En seguida Lupita sigue los pasos de su madre, se dirigen justamente a la mesita de noche de su habitación. Observa que su madre agarra una cuchilla diminuta y filosa, y comienza a descocerlo poco a poco, hilo por hilo hasta formar un agujero. Un agujero más grande que su propio hocico. Lupita, ensimismada se cuestiona la actitud aberrante de su madre ¿Cómo es posible que realice acto tan macabro como aquel? ¿Es que no siente lo que él siente? ¿es que no siente las dolorosas cortadas que le está produciendo a su propio nietecito? Su madre es mala, muy mala, piensa Lupita. Más se sorprende cuando su madre saca del diminuto e inofensivo cuerpo de miquitos sus suaves algodoncitos blancos.  Lupita se pregunta en un lamentoso suspiro -“Mamá, ¿acaso me porté tan mal para que seas así de cruel con mi amado Miquitos?”-. Lupita apenas se limita a observar detrás de la puerta, cómo su inofensivo miquitos es destripado por las perversas manos de su madre.

Como si fuera poco, luego de que Miquitos fuera un mico robusto y redondito.
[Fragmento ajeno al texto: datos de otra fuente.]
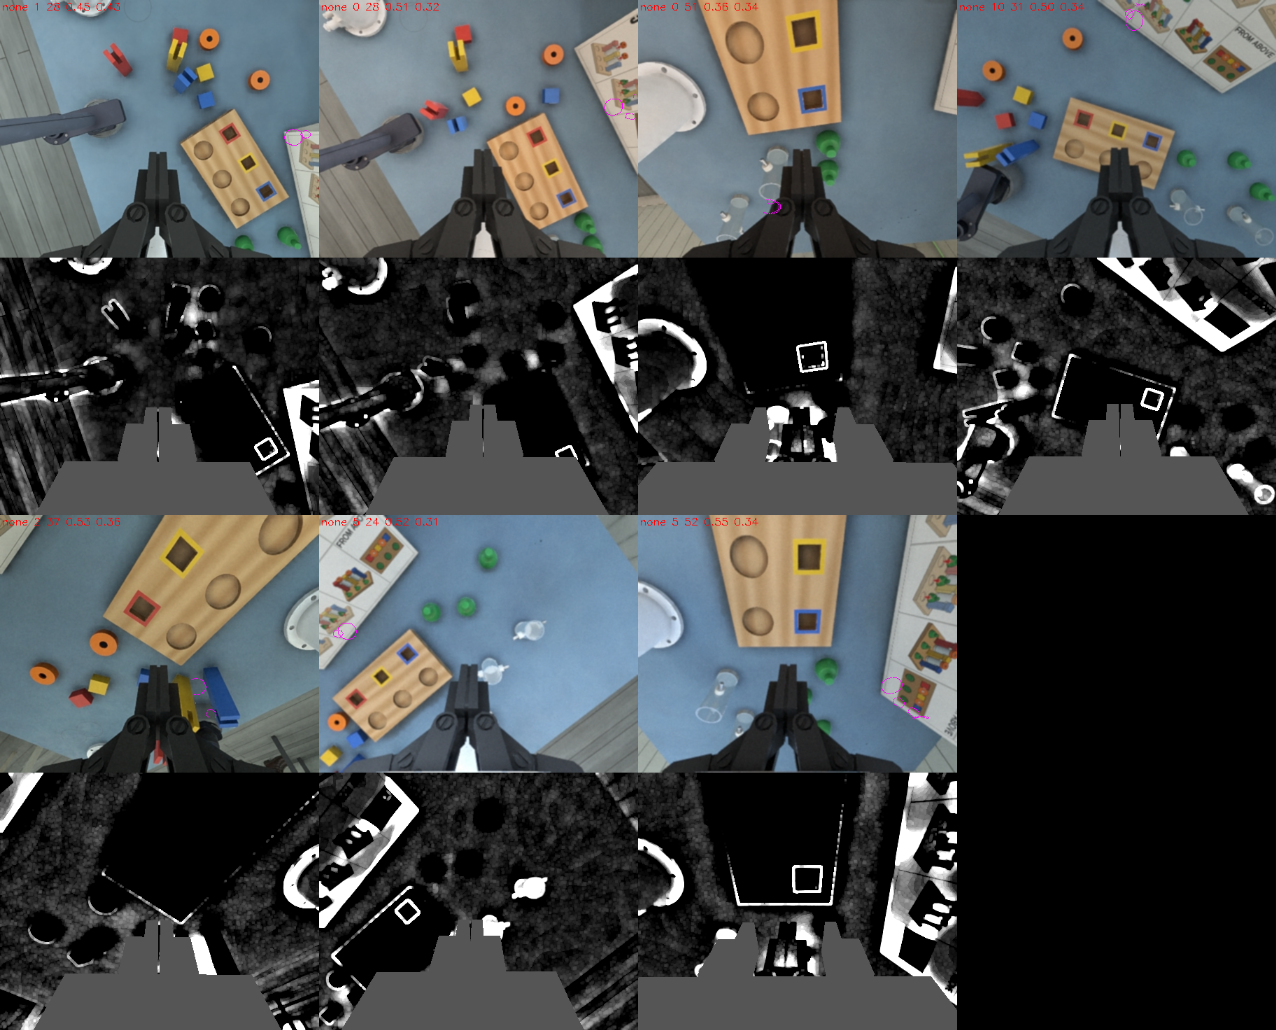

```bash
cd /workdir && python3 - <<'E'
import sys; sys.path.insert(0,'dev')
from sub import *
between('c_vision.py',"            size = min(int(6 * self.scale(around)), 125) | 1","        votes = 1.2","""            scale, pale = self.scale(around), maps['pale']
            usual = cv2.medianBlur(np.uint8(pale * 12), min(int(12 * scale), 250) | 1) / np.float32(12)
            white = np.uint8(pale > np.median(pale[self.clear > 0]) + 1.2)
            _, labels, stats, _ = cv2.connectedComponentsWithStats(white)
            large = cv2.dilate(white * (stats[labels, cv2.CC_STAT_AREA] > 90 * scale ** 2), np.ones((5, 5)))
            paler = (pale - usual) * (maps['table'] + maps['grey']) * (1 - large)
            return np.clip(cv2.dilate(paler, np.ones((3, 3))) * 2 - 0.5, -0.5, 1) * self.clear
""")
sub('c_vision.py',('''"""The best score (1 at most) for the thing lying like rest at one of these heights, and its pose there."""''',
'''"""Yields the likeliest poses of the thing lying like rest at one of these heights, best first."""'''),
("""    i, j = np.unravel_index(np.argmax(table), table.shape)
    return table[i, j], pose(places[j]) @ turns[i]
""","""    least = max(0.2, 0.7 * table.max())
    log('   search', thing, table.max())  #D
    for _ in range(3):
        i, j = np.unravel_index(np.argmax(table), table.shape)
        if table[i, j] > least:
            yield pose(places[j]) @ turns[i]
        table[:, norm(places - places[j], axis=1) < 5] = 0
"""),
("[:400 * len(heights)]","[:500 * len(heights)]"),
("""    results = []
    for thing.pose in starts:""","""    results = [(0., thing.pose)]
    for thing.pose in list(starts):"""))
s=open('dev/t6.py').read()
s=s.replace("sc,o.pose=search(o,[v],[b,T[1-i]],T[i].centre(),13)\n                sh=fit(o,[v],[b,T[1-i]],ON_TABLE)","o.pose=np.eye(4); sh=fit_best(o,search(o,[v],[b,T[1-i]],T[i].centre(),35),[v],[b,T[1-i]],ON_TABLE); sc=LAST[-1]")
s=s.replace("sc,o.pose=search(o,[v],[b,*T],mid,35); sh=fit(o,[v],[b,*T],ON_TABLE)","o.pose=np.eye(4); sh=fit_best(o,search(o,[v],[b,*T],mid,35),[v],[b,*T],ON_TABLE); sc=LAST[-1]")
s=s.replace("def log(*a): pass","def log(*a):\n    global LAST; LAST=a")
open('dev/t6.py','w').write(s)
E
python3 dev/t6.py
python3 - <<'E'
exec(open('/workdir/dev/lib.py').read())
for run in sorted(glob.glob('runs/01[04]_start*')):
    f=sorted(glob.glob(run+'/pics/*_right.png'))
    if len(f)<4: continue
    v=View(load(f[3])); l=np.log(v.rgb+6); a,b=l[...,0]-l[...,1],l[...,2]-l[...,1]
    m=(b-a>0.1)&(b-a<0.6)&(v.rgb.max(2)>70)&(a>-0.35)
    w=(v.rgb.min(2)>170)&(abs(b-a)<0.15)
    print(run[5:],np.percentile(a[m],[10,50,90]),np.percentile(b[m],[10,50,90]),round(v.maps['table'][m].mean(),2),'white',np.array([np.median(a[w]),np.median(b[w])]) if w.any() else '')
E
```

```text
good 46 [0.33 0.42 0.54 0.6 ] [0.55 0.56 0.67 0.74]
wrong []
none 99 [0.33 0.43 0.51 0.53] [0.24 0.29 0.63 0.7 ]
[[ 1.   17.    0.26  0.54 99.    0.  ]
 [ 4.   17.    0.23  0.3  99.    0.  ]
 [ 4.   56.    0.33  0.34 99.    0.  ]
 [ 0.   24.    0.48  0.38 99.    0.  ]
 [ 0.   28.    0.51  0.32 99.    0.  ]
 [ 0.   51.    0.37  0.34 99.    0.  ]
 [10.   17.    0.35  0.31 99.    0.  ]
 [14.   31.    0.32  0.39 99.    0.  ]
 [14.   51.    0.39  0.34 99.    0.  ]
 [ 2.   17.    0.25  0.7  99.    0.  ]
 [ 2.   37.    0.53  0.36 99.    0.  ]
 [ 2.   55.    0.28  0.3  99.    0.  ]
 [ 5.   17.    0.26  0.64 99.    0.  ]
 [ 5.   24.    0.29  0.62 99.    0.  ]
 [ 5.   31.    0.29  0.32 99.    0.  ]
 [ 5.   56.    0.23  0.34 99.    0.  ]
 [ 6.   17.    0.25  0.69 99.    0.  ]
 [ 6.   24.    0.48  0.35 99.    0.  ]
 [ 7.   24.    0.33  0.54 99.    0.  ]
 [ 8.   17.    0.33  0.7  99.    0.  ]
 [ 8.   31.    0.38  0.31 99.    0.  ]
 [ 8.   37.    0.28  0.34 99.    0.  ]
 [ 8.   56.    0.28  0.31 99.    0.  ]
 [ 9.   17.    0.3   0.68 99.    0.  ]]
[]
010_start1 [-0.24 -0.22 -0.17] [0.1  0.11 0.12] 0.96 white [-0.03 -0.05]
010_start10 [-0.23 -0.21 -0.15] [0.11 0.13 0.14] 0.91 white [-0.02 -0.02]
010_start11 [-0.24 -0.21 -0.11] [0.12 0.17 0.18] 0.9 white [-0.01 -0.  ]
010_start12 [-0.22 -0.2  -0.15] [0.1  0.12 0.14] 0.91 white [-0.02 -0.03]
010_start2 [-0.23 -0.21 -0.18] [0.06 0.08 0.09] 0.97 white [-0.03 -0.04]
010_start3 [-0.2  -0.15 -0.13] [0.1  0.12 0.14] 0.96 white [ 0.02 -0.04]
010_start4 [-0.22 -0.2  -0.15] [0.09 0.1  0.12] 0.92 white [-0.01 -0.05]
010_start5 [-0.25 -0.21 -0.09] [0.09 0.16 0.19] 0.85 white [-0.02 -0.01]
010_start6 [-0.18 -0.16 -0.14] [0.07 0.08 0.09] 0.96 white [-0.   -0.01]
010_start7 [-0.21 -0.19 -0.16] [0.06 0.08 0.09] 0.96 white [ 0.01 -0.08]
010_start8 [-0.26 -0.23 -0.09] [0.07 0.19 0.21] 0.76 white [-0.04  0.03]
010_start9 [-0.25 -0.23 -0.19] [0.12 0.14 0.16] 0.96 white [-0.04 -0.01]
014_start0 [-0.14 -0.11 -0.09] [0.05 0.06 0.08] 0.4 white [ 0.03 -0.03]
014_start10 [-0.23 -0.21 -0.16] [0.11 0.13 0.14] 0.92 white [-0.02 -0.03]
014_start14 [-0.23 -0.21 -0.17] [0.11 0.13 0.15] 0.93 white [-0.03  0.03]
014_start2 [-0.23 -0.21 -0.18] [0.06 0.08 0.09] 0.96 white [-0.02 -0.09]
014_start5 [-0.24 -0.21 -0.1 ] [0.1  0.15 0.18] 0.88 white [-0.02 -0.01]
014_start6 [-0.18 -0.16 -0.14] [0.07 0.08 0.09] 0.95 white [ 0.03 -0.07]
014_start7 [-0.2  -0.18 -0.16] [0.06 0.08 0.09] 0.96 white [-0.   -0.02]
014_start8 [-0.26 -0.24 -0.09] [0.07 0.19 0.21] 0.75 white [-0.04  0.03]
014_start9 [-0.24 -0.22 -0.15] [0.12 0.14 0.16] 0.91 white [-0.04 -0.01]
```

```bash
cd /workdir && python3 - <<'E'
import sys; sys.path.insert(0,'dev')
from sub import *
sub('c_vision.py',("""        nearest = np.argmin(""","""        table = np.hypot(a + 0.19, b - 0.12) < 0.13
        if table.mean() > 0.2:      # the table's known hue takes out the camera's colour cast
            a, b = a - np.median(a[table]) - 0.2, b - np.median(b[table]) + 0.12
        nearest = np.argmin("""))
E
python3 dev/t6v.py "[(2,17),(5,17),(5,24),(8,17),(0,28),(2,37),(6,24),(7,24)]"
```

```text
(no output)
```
Un mico simpático con pañales rojizos y camisetica ajustable, ahora es tan solo un trapo desaliñado y sin forma. Esto es inadmisible para Lupita, llora incansablemente. La última vez que Lupita contempló los dulces ojos de Miquitos, sucedió en el instante que fue devorado por una extraña y gigante maquina blanca.

Una lagrima en la mejilla de Lupita, fue la despedida para Miquitos.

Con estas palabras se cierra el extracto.